I told my daughter, who was in the passenger seat, to use it as a lesson about watching how you talk to people; to strive to treat everyone like it could be your own family member. (Maybe he talks this way to his family member, idk. :p But not very nice, regardless!)
Sorry this happened however as a mother of a 22 year old female police officer this hits home. Police have a hard job. They put themselves in harms way every single day they show up to work. Do you realize, if every single police officer talked in a calm, quiet manner no one would take them seriously. They need to be in control. I respect each and every one of them and thank all of them for protecting us each and every day.
 
For me it was yesterday. A police officer on traffic duty stuck his head practically in my window and yelled right in my face. He asked very sarcastically why I'd done something...

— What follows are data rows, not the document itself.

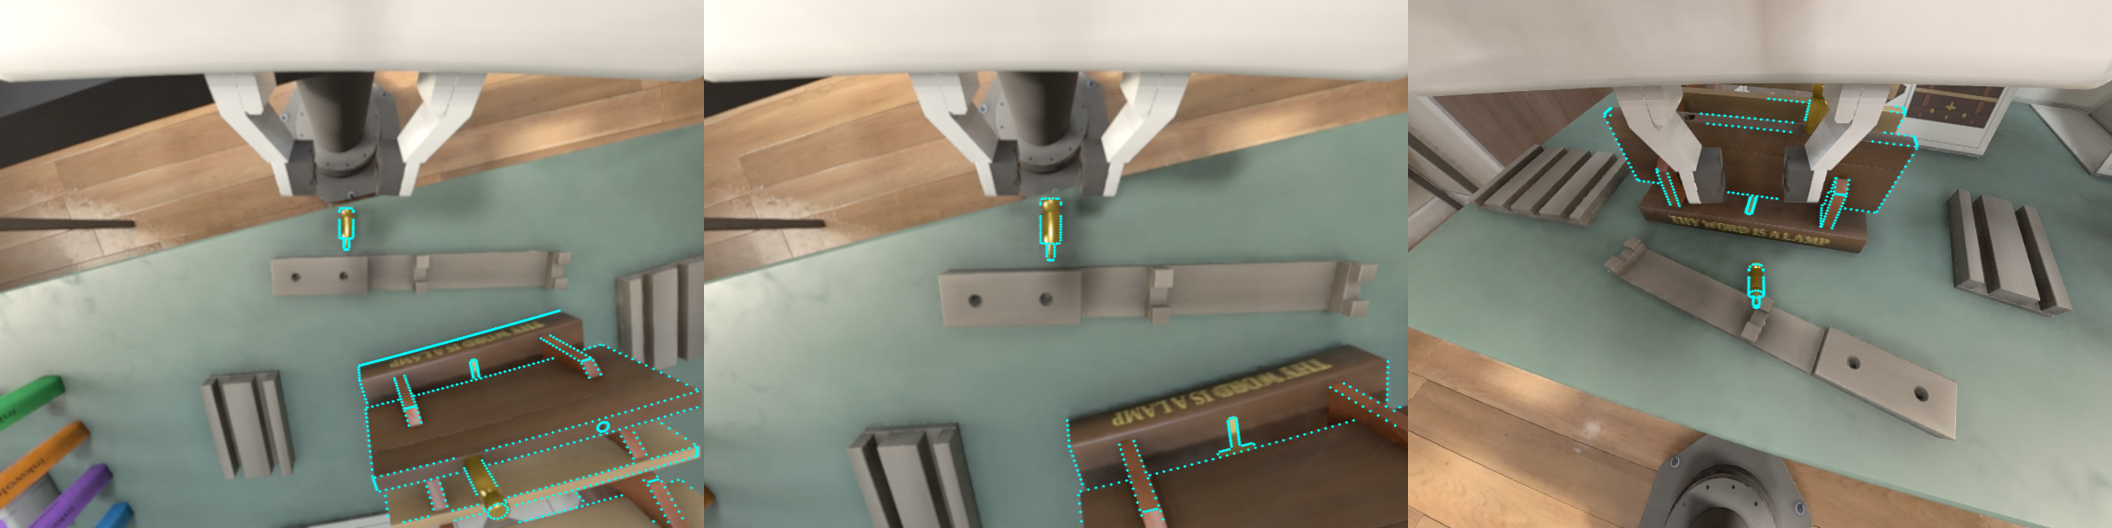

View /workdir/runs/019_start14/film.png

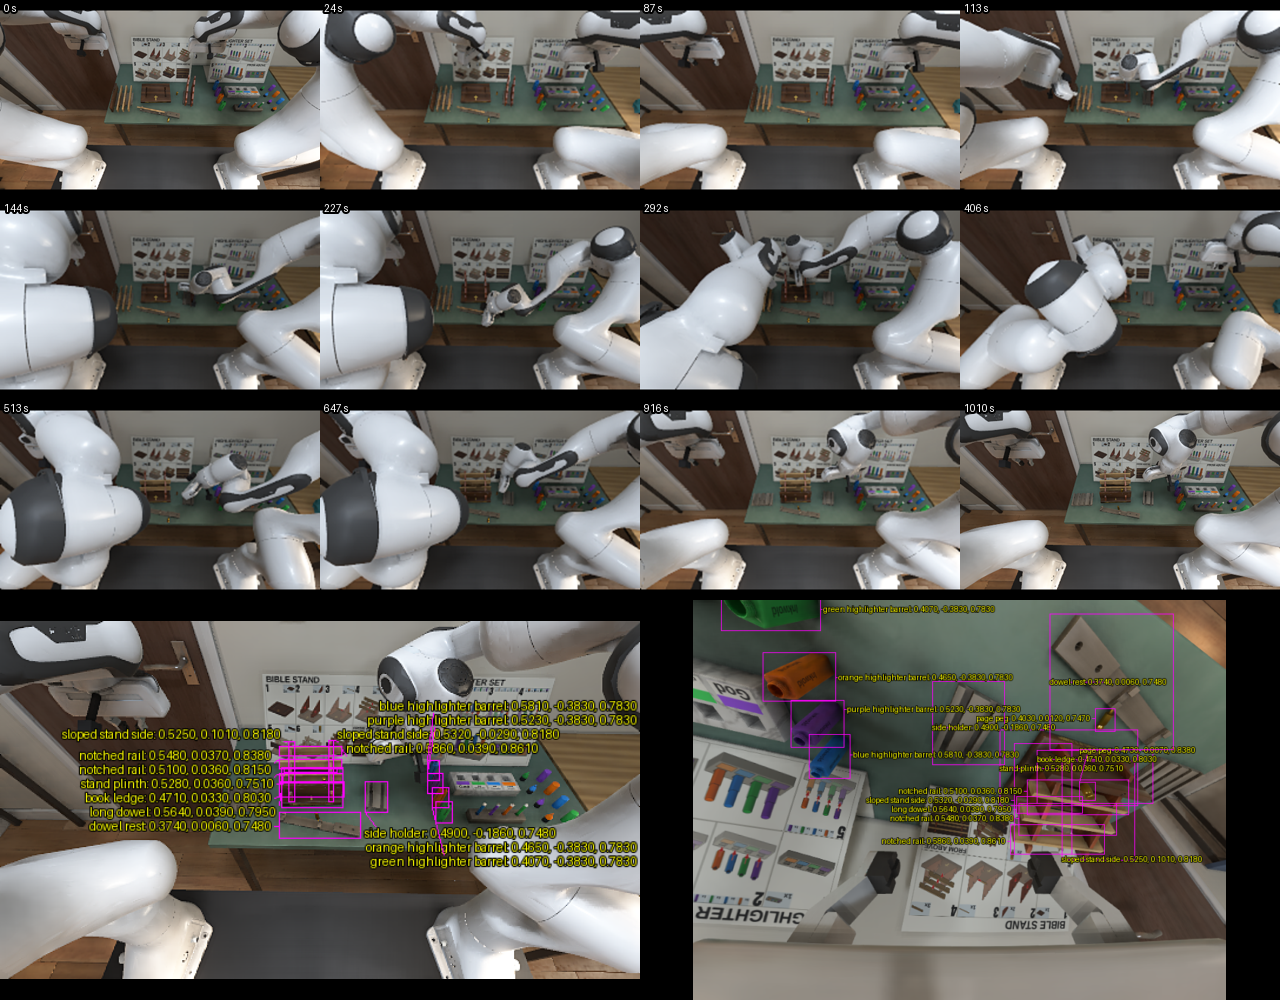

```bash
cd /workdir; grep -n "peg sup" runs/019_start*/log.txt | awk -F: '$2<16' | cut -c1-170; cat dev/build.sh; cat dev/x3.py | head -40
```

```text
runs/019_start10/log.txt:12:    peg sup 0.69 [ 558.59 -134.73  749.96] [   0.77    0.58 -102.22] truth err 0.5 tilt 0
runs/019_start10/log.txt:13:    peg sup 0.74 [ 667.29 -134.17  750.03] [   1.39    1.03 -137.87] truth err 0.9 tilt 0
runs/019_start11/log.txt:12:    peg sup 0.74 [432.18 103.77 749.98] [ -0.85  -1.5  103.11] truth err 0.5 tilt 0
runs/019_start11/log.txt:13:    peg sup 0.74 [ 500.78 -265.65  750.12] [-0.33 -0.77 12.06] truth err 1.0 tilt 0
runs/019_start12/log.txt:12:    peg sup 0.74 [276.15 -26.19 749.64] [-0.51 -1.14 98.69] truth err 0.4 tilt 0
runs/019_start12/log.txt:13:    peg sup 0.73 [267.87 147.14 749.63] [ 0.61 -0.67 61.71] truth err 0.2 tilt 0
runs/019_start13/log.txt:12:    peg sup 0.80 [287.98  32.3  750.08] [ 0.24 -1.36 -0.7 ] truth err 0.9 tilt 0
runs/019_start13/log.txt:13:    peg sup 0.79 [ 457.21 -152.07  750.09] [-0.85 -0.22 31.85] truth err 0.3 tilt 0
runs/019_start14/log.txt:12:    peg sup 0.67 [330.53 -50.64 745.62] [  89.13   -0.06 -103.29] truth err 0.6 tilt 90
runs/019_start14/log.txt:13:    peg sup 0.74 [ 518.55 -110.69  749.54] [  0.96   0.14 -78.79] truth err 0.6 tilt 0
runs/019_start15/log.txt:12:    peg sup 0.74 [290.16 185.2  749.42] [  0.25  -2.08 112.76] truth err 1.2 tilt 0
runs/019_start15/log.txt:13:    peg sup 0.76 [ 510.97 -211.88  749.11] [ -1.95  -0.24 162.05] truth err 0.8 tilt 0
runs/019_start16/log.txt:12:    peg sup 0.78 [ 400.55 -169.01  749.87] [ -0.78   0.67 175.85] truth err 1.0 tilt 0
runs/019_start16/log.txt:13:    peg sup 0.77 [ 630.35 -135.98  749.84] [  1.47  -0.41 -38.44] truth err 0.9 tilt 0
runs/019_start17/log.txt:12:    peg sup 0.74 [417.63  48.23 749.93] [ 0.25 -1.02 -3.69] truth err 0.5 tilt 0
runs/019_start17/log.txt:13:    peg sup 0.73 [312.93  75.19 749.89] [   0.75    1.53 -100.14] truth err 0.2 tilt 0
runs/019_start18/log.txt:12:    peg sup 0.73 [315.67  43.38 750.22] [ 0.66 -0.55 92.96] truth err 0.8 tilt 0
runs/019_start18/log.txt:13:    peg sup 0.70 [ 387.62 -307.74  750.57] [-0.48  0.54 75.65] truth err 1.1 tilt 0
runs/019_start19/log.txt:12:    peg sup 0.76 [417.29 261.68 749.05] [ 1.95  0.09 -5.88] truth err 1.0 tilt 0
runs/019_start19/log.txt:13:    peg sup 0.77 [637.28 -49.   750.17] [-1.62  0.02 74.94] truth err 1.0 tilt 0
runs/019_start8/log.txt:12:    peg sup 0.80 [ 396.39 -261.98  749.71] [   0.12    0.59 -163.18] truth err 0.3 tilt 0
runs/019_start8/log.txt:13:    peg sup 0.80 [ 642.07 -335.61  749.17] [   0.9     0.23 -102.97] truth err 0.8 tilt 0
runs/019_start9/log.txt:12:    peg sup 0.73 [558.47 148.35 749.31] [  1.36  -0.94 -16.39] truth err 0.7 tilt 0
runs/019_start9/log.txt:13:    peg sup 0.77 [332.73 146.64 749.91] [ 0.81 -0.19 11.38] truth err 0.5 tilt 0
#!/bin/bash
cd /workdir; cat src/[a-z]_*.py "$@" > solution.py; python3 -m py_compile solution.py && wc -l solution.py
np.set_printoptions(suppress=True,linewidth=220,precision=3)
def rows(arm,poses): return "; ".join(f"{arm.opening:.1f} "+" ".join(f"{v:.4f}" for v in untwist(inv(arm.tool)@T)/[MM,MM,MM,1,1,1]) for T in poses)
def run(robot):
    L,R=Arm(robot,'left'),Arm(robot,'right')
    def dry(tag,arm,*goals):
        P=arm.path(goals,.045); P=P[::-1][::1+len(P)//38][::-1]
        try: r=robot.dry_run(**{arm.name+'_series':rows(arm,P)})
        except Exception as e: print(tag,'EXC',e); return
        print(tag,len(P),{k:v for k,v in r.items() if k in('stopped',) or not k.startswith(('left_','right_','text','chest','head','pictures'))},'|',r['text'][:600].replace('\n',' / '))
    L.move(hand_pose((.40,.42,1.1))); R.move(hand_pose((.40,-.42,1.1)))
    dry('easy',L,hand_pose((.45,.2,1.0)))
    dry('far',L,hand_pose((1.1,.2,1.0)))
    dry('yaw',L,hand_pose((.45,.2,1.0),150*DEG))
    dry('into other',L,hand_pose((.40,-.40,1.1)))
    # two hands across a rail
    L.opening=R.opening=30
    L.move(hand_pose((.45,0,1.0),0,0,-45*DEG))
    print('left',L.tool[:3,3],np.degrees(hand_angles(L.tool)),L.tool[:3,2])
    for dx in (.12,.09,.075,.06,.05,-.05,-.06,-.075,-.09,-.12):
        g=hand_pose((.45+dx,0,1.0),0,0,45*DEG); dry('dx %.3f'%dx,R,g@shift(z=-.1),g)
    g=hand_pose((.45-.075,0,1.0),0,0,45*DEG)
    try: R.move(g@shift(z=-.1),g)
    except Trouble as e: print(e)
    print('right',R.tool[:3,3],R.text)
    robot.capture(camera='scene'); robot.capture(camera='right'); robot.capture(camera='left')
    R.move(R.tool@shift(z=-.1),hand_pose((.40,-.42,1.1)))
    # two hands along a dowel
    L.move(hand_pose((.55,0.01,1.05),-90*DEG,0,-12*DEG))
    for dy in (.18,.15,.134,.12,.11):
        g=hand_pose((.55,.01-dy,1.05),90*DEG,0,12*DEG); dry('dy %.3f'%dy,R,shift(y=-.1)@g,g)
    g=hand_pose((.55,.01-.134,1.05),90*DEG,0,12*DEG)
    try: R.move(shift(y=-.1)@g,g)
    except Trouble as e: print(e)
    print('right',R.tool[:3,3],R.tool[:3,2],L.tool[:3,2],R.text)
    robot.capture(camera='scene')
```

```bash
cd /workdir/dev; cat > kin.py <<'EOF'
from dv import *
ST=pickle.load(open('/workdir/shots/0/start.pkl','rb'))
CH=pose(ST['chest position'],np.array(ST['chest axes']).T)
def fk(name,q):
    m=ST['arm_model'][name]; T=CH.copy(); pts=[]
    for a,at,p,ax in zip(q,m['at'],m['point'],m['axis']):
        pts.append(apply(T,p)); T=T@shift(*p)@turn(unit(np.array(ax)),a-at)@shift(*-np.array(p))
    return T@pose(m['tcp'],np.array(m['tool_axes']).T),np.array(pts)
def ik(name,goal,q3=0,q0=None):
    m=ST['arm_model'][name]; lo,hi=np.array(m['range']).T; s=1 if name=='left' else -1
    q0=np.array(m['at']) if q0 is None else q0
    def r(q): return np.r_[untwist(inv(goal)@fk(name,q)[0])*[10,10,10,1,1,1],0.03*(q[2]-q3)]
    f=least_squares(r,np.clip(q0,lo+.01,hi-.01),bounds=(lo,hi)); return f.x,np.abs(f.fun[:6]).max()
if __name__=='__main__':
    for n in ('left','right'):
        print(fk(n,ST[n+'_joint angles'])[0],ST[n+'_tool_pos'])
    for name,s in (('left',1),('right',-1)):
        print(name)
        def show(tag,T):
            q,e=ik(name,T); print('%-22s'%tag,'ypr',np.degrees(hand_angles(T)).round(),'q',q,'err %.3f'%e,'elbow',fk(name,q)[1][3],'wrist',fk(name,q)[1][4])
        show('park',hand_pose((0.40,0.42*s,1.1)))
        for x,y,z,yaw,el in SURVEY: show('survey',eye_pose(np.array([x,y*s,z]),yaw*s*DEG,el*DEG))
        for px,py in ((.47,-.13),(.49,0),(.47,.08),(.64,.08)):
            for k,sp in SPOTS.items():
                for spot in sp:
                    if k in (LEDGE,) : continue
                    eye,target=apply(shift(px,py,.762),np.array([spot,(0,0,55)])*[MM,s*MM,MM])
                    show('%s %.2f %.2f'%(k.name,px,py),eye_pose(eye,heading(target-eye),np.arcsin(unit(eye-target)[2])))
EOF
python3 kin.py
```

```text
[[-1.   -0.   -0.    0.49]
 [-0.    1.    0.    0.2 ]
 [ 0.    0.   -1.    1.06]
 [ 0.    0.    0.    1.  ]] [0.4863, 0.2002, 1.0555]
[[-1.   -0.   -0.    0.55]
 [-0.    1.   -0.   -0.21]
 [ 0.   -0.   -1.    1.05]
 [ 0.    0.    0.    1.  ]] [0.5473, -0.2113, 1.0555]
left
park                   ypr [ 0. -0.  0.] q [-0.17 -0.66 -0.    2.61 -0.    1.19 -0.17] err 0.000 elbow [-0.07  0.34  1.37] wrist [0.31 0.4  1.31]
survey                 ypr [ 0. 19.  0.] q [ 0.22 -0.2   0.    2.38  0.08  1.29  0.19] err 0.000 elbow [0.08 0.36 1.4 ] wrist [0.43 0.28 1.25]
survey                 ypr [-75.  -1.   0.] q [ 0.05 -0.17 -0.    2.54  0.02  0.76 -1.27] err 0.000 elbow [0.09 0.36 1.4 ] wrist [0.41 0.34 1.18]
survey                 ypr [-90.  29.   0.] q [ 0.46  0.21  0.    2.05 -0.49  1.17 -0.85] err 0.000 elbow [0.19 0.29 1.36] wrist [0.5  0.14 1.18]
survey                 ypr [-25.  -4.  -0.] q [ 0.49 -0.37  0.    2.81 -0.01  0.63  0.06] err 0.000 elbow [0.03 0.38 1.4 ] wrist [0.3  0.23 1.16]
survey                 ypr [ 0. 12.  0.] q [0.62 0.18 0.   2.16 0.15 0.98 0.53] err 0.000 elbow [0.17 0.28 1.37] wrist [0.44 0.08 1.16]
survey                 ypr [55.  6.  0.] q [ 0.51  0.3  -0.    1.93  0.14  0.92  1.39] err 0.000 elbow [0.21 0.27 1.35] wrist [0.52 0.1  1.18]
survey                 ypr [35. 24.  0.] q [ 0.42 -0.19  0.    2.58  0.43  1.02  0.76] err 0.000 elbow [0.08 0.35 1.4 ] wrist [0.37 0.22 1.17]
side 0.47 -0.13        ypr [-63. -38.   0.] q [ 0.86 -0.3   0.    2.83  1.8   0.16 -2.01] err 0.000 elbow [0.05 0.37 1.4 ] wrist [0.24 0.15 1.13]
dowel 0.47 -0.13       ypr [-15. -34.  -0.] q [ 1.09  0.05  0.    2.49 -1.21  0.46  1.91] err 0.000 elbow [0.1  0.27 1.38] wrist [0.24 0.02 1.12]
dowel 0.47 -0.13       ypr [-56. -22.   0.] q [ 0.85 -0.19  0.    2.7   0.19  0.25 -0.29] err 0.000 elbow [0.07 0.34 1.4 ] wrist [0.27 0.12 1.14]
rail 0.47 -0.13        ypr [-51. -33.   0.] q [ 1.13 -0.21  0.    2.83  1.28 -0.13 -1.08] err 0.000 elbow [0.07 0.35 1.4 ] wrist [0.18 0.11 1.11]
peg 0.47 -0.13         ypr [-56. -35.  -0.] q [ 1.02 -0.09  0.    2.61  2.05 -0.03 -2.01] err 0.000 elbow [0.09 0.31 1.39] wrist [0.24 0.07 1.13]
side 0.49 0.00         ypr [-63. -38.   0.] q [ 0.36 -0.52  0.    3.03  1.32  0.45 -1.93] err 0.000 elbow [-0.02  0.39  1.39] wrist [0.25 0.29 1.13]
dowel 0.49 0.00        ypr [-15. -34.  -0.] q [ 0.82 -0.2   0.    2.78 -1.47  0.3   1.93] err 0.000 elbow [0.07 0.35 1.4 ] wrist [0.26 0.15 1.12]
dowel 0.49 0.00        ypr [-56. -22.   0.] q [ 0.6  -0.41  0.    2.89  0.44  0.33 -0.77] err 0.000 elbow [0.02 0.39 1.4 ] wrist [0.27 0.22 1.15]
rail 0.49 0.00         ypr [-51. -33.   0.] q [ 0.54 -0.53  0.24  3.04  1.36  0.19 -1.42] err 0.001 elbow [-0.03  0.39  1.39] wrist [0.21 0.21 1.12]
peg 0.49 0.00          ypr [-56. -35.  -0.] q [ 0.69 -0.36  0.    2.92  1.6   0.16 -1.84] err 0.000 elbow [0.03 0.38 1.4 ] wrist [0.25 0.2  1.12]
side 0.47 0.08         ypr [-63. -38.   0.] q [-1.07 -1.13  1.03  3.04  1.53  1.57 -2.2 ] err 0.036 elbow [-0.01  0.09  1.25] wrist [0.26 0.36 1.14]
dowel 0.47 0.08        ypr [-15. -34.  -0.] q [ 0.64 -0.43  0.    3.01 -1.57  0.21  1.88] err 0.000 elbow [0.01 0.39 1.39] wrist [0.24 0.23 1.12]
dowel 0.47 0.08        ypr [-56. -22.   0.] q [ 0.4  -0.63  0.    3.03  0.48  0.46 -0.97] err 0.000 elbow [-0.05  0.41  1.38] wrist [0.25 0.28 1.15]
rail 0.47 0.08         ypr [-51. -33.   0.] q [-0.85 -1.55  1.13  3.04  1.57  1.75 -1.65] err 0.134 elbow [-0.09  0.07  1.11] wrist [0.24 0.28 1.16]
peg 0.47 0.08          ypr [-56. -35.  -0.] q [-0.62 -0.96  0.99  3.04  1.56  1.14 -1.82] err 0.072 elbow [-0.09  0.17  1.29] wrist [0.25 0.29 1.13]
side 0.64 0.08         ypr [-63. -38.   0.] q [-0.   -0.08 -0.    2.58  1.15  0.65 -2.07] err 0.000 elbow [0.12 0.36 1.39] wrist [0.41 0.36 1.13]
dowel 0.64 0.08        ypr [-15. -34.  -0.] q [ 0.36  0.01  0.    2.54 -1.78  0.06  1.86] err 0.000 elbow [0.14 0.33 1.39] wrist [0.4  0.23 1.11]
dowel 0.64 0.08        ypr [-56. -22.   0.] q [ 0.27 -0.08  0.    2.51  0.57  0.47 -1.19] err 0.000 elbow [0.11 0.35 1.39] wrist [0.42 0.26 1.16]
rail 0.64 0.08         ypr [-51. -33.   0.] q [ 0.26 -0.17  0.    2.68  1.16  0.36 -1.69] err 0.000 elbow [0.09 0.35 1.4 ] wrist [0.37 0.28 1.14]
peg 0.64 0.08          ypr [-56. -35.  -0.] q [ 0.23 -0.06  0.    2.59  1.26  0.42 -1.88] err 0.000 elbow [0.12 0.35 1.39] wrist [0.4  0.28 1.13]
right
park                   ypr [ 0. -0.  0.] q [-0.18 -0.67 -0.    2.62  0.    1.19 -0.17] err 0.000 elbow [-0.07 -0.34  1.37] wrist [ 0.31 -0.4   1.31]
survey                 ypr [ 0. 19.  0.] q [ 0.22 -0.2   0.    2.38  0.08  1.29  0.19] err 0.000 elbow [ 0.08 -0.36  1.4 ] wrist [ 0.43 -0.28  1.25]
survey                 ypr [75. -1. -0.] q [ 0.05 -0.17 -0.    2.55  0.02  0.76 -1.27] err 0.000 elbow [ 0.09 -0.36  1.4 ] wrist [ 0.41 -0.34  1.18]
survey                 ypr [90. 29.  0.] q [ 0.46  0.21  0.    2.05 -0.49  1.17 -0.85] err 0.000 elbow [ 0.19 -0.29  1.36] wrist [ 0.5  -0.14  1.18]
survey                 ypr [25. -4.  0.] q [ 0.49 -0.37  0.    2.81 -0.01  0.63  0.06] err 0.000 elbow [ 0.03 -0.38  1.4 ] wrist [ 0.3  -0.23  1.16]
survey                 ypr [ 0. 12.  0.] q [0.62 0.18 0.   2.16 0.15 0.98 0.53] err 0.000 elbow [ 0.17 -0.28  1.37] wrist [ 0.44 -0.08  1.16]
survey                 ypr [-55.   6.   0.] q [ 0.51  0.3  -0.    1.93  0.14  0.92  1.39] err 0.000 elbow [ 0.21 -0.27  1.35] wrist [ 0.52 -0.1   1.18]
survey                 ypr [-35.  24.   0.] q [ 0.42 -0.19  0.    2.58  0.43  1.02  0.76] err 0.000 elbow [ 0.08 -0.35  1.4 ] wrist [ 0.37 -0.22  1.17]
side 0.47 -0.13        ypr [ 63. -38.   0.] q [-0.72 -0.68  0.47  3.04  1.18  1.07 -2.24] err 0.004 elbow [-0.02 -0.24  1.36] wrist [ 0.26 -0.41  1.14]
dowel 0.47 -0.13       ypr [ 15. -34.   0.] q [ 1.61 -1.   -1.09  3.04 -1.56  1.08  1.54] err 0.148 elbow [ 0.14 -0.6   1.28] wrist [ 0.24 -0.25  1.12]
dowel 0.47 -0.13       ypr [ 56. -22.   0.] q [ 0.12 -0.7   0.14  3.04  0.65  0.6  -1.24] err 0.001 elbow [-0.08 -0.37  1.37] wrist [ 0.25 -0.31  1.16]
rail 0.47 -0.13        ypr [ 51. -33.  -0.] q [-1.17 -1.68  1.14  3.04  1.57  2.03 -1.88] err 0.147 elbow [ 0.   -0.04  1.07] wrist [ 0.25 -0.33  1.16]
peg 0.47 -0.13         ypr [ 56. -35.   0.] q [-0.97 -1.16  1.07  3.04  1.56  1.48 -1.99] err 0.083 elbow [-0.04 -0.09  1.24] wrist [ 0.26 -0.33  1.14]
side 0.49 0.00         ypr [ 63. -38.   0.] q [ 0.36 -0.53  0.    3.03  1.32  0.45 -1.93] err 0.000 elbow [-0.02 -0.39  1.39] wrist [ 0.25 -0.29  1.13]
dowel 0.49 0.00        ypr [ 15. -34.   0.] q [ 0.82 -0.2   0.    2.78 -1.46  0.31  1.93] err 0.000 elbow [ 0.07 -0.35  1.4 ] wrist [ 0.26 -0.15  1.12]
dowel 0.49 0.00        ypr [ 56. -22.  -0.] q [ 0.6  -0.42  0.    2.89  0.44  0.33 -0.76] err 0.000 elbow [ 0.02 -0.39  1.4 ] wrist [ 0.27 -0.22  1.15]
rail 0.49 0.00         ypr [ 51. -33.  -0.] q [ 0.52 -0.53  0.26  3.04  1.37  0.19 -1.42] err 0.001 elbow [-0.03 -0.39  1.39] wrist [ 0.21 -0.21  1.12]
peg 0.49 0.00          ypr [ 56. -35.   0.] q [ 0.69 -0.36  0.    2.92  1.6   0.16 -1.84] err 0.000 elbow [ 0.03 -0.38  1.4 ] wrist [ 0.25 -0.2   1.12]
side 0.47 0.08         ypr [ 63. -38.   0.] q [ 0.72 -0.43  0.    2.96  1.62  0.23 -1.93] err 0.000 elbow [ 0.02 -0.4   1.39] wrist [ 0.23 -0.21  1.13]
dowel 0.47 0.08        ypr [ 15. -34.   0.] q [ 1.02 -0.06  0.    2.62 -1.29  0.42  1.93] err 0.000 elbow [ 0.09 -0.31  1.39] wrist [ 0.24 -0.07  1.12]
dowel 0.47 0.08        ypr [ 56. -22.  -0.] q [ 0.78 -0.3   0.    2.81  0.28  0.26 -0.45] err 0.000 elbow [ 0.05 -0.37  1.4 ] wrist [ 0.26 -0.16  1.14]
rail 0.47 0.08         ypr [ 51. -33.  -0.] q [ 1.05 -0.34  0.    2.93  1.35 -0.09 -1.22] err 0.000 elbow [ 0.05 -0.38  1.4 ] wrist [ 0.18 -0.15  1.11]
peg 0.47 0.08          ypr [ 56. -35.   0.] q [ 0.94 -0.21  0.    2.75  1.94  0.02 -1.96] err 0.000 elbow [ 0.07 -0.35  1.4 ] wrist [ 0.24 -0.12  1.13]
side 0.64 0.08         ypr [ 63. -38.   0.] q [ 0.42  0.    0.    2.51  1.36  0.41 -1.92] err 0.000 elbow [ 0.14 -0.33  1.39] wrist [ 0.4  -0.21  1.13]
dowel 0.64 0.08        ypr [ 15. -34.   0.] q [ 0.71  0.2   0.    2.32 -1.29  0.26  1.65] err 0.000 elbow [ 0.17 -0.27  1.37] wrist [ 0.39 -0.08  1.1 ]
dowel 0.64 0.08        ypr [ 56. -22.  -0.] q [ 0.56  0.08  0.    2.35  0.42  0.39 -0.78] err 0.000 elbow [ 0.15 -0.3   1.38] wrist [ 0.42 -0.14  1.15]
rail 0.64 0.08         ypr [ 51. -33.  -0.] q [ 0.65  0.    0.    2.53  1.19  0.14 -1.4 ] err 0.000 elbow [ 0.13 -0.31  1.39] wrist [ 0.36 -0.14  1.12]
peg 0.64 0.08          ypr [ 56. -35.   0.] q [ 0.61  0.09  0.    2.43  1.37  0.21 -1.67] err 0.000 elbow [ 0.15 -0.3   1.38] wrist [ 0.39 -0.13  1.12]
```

Absolutely inappropriate and unprofessional. I would report that, and I am a great supporter of good police officers. Good police officers do not lack control or professionalism.
 
Sunday. My dd has made a decision that has upset me. I won't go into details but it does break my heart. But she is an adult and gets to make her own decisions. She is a great young woman and will grow and change and morph for many years to come. I just need to make myself understand that :) She is the baby so it's been a bit harder with her :) All I can do it make sure she knows I love her and will be there for her no matter what. Wow, this all sounds like a huge major life thing. Well, for us it is but for most probably not.